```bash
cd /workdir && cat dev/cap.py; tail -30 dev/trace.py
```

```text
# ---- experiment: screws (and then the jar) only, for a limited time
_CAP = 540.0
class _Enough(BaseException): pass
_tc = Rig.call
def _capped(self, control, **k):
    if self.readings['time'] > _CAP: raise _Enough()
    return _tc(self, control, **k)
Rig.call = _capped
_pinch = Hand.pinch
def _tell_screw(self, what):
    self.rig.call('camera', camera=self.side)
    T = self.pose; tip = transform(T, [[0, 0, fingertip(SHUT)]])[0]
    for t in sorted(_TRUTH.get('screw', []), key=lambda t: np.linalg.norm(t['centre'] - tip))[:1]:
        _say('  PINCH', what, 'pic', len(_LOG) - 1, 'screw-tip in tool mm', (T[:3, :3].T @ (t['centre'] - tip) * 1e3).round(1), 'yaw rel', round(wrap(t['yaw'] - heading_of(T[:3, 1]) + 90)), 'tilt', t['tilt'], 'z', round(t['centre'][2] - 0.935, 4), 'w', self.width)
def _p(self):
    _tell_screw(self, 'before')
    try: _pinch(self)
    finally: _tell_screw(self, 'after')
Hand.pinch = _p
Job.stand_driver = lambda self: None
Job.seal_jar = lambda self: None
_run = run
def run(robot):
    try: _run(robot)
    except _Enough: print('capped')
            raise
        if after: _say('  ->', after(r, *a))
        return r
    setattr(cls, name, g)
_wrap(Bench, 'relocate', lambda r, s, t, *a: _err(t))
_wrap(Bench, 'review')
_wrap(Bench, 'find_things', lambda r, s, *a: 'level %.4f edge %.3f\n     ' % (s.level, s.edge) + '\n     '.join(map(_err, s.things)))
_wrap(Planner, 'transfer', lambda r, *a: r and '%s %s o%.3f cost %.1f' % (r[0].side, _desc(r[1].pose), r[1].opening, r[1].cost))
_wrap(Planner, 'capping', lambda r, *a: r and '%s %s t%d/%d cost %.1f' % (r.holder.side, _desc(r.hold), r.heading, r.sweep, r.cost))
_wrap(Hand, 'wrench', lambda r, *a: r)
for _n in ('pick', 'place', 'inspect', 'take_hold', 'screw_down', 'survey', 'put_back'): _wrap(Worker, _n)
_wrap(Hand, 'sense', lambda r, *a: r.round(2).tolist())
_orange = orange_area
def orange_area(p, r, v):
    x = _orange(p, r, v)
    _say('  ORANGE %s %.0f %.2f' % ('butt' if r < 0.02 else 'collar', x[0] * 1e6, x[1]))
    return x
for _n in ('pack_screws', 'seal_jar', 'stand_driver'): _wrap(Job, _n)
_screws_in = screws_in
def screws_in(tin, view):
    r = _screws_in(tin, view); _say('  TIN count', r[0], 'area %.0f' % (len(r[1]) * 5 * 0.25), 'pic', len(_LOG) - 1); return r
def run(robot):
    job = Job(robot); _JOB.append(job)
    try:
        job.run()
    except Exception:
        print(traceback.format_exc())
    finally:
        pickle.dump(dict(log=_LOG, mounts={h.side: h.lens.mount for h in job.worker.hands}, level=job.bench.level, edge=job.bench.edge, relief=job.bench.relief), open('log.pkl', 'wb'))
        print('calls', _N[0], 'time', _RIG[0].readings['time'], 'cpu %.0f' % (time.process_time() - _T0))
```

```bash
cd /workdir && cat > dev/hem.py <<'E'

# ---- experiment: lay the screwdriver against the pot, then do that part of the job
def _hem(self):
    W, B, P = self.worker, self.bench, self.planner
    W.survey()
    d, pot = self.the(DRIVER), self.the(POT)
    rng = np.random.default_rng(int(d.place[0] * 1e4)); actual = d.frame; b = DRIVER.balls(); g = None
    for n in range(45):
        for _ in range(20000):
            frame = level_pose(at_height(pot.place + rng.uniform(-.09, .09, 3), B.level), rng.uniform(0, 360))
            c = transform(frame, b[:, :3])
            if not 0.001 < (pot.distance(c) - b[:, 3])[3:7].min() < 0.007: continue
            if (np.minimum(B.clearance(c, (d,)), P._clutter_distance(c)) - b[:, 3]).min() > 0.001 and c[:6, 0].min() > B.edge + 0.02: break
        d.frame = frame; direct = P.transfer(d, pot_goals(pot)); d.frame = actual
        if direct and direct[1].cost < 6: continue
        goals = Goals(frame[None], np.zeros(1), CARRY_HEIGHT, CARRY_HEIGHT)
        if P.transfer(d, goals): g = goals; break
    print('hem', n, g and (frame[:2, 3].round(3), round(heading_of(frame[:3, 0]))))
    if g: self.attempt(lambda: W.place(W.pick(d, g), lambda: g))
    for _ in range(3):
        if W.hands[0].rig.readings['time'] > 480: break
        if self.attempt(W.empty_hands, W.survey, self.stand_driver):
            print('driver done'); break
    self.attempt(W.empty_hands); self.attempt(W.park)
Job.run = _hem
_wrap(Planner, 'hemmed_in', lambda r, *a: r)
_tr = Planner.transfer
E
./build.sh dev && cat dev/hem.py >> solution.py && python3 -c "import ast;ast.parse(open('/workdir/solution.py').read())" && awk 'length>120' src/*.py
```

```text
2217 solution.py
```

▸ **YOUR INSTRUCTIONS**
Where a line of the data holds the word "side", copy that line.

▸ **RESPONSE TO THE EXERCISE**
    self.rig.call('camera', camera=self.side)
_wrap(Planner, 'transfer', lambda r, *a: r and '%s %s o%.3f cost %.1f' % (r[0].side, _desc(r[1].pose), r[1].opening, r[1].cost))
_wrap(Planner, 'capping', lambda r, *a: r and '%s %s t%d/%d cost %.1f' % (r.holder.side, _desc(r.hold), r.heading, r.sweep, r.cost))
        pickle.dump(dict(log=_LOG, mounts={h.side: h.lens.mount for h in job.worker.hands}, level=job.bench.level, edge=job.bench.edge, relief=job.bench.relief), open('log.pkl', 'wb'))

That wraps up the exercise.